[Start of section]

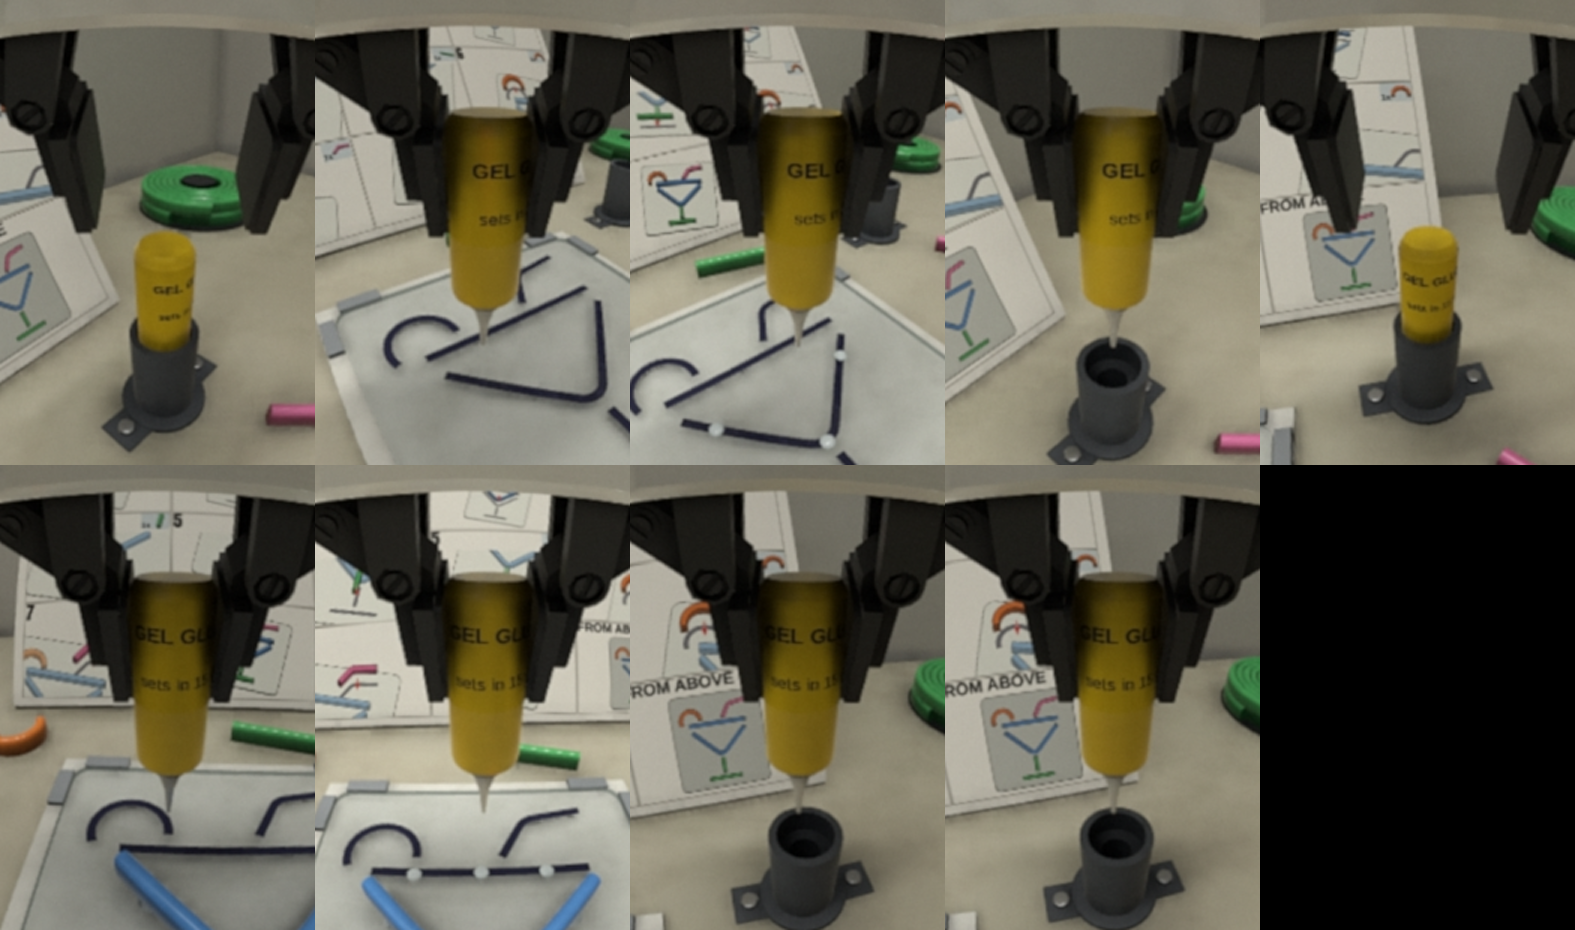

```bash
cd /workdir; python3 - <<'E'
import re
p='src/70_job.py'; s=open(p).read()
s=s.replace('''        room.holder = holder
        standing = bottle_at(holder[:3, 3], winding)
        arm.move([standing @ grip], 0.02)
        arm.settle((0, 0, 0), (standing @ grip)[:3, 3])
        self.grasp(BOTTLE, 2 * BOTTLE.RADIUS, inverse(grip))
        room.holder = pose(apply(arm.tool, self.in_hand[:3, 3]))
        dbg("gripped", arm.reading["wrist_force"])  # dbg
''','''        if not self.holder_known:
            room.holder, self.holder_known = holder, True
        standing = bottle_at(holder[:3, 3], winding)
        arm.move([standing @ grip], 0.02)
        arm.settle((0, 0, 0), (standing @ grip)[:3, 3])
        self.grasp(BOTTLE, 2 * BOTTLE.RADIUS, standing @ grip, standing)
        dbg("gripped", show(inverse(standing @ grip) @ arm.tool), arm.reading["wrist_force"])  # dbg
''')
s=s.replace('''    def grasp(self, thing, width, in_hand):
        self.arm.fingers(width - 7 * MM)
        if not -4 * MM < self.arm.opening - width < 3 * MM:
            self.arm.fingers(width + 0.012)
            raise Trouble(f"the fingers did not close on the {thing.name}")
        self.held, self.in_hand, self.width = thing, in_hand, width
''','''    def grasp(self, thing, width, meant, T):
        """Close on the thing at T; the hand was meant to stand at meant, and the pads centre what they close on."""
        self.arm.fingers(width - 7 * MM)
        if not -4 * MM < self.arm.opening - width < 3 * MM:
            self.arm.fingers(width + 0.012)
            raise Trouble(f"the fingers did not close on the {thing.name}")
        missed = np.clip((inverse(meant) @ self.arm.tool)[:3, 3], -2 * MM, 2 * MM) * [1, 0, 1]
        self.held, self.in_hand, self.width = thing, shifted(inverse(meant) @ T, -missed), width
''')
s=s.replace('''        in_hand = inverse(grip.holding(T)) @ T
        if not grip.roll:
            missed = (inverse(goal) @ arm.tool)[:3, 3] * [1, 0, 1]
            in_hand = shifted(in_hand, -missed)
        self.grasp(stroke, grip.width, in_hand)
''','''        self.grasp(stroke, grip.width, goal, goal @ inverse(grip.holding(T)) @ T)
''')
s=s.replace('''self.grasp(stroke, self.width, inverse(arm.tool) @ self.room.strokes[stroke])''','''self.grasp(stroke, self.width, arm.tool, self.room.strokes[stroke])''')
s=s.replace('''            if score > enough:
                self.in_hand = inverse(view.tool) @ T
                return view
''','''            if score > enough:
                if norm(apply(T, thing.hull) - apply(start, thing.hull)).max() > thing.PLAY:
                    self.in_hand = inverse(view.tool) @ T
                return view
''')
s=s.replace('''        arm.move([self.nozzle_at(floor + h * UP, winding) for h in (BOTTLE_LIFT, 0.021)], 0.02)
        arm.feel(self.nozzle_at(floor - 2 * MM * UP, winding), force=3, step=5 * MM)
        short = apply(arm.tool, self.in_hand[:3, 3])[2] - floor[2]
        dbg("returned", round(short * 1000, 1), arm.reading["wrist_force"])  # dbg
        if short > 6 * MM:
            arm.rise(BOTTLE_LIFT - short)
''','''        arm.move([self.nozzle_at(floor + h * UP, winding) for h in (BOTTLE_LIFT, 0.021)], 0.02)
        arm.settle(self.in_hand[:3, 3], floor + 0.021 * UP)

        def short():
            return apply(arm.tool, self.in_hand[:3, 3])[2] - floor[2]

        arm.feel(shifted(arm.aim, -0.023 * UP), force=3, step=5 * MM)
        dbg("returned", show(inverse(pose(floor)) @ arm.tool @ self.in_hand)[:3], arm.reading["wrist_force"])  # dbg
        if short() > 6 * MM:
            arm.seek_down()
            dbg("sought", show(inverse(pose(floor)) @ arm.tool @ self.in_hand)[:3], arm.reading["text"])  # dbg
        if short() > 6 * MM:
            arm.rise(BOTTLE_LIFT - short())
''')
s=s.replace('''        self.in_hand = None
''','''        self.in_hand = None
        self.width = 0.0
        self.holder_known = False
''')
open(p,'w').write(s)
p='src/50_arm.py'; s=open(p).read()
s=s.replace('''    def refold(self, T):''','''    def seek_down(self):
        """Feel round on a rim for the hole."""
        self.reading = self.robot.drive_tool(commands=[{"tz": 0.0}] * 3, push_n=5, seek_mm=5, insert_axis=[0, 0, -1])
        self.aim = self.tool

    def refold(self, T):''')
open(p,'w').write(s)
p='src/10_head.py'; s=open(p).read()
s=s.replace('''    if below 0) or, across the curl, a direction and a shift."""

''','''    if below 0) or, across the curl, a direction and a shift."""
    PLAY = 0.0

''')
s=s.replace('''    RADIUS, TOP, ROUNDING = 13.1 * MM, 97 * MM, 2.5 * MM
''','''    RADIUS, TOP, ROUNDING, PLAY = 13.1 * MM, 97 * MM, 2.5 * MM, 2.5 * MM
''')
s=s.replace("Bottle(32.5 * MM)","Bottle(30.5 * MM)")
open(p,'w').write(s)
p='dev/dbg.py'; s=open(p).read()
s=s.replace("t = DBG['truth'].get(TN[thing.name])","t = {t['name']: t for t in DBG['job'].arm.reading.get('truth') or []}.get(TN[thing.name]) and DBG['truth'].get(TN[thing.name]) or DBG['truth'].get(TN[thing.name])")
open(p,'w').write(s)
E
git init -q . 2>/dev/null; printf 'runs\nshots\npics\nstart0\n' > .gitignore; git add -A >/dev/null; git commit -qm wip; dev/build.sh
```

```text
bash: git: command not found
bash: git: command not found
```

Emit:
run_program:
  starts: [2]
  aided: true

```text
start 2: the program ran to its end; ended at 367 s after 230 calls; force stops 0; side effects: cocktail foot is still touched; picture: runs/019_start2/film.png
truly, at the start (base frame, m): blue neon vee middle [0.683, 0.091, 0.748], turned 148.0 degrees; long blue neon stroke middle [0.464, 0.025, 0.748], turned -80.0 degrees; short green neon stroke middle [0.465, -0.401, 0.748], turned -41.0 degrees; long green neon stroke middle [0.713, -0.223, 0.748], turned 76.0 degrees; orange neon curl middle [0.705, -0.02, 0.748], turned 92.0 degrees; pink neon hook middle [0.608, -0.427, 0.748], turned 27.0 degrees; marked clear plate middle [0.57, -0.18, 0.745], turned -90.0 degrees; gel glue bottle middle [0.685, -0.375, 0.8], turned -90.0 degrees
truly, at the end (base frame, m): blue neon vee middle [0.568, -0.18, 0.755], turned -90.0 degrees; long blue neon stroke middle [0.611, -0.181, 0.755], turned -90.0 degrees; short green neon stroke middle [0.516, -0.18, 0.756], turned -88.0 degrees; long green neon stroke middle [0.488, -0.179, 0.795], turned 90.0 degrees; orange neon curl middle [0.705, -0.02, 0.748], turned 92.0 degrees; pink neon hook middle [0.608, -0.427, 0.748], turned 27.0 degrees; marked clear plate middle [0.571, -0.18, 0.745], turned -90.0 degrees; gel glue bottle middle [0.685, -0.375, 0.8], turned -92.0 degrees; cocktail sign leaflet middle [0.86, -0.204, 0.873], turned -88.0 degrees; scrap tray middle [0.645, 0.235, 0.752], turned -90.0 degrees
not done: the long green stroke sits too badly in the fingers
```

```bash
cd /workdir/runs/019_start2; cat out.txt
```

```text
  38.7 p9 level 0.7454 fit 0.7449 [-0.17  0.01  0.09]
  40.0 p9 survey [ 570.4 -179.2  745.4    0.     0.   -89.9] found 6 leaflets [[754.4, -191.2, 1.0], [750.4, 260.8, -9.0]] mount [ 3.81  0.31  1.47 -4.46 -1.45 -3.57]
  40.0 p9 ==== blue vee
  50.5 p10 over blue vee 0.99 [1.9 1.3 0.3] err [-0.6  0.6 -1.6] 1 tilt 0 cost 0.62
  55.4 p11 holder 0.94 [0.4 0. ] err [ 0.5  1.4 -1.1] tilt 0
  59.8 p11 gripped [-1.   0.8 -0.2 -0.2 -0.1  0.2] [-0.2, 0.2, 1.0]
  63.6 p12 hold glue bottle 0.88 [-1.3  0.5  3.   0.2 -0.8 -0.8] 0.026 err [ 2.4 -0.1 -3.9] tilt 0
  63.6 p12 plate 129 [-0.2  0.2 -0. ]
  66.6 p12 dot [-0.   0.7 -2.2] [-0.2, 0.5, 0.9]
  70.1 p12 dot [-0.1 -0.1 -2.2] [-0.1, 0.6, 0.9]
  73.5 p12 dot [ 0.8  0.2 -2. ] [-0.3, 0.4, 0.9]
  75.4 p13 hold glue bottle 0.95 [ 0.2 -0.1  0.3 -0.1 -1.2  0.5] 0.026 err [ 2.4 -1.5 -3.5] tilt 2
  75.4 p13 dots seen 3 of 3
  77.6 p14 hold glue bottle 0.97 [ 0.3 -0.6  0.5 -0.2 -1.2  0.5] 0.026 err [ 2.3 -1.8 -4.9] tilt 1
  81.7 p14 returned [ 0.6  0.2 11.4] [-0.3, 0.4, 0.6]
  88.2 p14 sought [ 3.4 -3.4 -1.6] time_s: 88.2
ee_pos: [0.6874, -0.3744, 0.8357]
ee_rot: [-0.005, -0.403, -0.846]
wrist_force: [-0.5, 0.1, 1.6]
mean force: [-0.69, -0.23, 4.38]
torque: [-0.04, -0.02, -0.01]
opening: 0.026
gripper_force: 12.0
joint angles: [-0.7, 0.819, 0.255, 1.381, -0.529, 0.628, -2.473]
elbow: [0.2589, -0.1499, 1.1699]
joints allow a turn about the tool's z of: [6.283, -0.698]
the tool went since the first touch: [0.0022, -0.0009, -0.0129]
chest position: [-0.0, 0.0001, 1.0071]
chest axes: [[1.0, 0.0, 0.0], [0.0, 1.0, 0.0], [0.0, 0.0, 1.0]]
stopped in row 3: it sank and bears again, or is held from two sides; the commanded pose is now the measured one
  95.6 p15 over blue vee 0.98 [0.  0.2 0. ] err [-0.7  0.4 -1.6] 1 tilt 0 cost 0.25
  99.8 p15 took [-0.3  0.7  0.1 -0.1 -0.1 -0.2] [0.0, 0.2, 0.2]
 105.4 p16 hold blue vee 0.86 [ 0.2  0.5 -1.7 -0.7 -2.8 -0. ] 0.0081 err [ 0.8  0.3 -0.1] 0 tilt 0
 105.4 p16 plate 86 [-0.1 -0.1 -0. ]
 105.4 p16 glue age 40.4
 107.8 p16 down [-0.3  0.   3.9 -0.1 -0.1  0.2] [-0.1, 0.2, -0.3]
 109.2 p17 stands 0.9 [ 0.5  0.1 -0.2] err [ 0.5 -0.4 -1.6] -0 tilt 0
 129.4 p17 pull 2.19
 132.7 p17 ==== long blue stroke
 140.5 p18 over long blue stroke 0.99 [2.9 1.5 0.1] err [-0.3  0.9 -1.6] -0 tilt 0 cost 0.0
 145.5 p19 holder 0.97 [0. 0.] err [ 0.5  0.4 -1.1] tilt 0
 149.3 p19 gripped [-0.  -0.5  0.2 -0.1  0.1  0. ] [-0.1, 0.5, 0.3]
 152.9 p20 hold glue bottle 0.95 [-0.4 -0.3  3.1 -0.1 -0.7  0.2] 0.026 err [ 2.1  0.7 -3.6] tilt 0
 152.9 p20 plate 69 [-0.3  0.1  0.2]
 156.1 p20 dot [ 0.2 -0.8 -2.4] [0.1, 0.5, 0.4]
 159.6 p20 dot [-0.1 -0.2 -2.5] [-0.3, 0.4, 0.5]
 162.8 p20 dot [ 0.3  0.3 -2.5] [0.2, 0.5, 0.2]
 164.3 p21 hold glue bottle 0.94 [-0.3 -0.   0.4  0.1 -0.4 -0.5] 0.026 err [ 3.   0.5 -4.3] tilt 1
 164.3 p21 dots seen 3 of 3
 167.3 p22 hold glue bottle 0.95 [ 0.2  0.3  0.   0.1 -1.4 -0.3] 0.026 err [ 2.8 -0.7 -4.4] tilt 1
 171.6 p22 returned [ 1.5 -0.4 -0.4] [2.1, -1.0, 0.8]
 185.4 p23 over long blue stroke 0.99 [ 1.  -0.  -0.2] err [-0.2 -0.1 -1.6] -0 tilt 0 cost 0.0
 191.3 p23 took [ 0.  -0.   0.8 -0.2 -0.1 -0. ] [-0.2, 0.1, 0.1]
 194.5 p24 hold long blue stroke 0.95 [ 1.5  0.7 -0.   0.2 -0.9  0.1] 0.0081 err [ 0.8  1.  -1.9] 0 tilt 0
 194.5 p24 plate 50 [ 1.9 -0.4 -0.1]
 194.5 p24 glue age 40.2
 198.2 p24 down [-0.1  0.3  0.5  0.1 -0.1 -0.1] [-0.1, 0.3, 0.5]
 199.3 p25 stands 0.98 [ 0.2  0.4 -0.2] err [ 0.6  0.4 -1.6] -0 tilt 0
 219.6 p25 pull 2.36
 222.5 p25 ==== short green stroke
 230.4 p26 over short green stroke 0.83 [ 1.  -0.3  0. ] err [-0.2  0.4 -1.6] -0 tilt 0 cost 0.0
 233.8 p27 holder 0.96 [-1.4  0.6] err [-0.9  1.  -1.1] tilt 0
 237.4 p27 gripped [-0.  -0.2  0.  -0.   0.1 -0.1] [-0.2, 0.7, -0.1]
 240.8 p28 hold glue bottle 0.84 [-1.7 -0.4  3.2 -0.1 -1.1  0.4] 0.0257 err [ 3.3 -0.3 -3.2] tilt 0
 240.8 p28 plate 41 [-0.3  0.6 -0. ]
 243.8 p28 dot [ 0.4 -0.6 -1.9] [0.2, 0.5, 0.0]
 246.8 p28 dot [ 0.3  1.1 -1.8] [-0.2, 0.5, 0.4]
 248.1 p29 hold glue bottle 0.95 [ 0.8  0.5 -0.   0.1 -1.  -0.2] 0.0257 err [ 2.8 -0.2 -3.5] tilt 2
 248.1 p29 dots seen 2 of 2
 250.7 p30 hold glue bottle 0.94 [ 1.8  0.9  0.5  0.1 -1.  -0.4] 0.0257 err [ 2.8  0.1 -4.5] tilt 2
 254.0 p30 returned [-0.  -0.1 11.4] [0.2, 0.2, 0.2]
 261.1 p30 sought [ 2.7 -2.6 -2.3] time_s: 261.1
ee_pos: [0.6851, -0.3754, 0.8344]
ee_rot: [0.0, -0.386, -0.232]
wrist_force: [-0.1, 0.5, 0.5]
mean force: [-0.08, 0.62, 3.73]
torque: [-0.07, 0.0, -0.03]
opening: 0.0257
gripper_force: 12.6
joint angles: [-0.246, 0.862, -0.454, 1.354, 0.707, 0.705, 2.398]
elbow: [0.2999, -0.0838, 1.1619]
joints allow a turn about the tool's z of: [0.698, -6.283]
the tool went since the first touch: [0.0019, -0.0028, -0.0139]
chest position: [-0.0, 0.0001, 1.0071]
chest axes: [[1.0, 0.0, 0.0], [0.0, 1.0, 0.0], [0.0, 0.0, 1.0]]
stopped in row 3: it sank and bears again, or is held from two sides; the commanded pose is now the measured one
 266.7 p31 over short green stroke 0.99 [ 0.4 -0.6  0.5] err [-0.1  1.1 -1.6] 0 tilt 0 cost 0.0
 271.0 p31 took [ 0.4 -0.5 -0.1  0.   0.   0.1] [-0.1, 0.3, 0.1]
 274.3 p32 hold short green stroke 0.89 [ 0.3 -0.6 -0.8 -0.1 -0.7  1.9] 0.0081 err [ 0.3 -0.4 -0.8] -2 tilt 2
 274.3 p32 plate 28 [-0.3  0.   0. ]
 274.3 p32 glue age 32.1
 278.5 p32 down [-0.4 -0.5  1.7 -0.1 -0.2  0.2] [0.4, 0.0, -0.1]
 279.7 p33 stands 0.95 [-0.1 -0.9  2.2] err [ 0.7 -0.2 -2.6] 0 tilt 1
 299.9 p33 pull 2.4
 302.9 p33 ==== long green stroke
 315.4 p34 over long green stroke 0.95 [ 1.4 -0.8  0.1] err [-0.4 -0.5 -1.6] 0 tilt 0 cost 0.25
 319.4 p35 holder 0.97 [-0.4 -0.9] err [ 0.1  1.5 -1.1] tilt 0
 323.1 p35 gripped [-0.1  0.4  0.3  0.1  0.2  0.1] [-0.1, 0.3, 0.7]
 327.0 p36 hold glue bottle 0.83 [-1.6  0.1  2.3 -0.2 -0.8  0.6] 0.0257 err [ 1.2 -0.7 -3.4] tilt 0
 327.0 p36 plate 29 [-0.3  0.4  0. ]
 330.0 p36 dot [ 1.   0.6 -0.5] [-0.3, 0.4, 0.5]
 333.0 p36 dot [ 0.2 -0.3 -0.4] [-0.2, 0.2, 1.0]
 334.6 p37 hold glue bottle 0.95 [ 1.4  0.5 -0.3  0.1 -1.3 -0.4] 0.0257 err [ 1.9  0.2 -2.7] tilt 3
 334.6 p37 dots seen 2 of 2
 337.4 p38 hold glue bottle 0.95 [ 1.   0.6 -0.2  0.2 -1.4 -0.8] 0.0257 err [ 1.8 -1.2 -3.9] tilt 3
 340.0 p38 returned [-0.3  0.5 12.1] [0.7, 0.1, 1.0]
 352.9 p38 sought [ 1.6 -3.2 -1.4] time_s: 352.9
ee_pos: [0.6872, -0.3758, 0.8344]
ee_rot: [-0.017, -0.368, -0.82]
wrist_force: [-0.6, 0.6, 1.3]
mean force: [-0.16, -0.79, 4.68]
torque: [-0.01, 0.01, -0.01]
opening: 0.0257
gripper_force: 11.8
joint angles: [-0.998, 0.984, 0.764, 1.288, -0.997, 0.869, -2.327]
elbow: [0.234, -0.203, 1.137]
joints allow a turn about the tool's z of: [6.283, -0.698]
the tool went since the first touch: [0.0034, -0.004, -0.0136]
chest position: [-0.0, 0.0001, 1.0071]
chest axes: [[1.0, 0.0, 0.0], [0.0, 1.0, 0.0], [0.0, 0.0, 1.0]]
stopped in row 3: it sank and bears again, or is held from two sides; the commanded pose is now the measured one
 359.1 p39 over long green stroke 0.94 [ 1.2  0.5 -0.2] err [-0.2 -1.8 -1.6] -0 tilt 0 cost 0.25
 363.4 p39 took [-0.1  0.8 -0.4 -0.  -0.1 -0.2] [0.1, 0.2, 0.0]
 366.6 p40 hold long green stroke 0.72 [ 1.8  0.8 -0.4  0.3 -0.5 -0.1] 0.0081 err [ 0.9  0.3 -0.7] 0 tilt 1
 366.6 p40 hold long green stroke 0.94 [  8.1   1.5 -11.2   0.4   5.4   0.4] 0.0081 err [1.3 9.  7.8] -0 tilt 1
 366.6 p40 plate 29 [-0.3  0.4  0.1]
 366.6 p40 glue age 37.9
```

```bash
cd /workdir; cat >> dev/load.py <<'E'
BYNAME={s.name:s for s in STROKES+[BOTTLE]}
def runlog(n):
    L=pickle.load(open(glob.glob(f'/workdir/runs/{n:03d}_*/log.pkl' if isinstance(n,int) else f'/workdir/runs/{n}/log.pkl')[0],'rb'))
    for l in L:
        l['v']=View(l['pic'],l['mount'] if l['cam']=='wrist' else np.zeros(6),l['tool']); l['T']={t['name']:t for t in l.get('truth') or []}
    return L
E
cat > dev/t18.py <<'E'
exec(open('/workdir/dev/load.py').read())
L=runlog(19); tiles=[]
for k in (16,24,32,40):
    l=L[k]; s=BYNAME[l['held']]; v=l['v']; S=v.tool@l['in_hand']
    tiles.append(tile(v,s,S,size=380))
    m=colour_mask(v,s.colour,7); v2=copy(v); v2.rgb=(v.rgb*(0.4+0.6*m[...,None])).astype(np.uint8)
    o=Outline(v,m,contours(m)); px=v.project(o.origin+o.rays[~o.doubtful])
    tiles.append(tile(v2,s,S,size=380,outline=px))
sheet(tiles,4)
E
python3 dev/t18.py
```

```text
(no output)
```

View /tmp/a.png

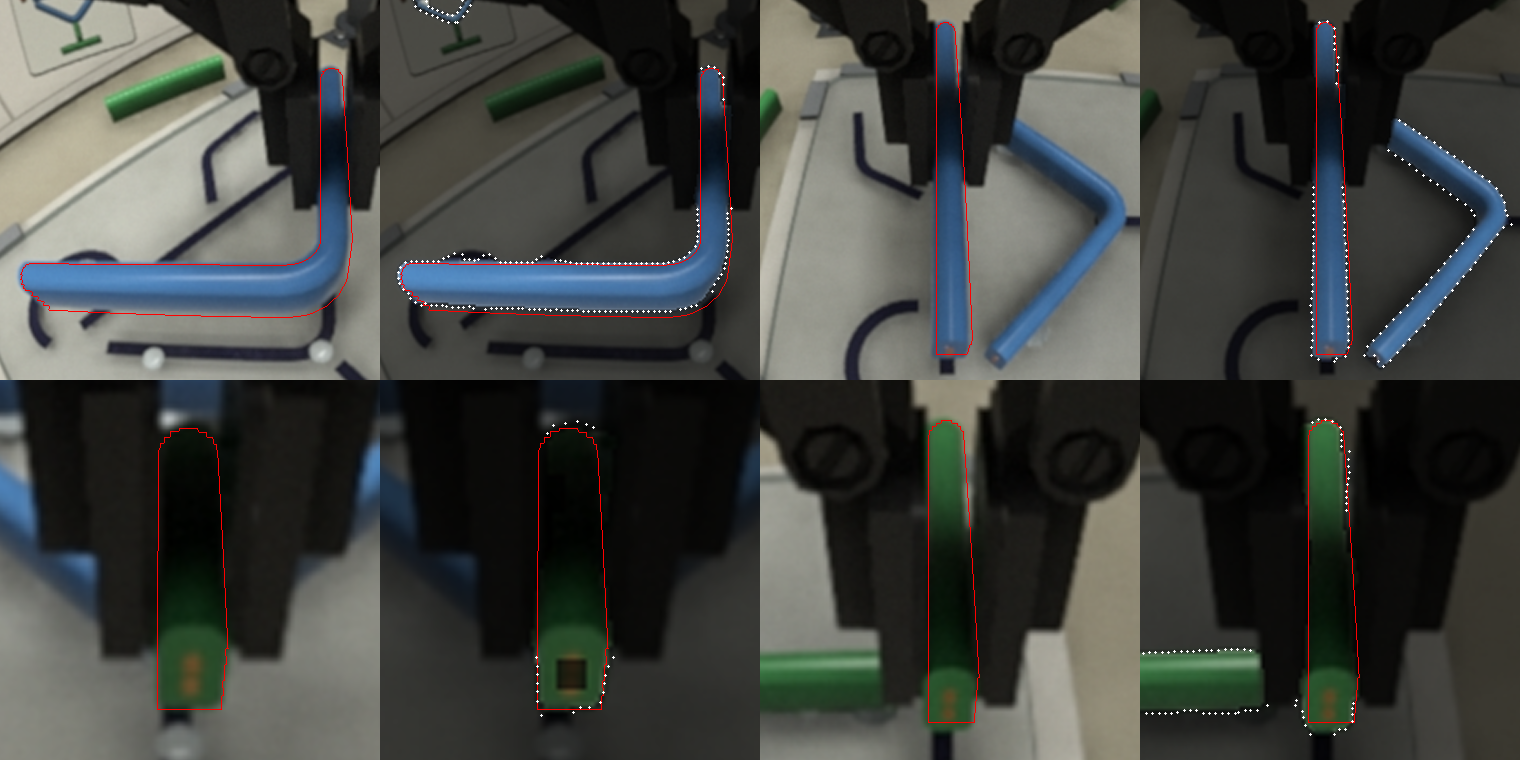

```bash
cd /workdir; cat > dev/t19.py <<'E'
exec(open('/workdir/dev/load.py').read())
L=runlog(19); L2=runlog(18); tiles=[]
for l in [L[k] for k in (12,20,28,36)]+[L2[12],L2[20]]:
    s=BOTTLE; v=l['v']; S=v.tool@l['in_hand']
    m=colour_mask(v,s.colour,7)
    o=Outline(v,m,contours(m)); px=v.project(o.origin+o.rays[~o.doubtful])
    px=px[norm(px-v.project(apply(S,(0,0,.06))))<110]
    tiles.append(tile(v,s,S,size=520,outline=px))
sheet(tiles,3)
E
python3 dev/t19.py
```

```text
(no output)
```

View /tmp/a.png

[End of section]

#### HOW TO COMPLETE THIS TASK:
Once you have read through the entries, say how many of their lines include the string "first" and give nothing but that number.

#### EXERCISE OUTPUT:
3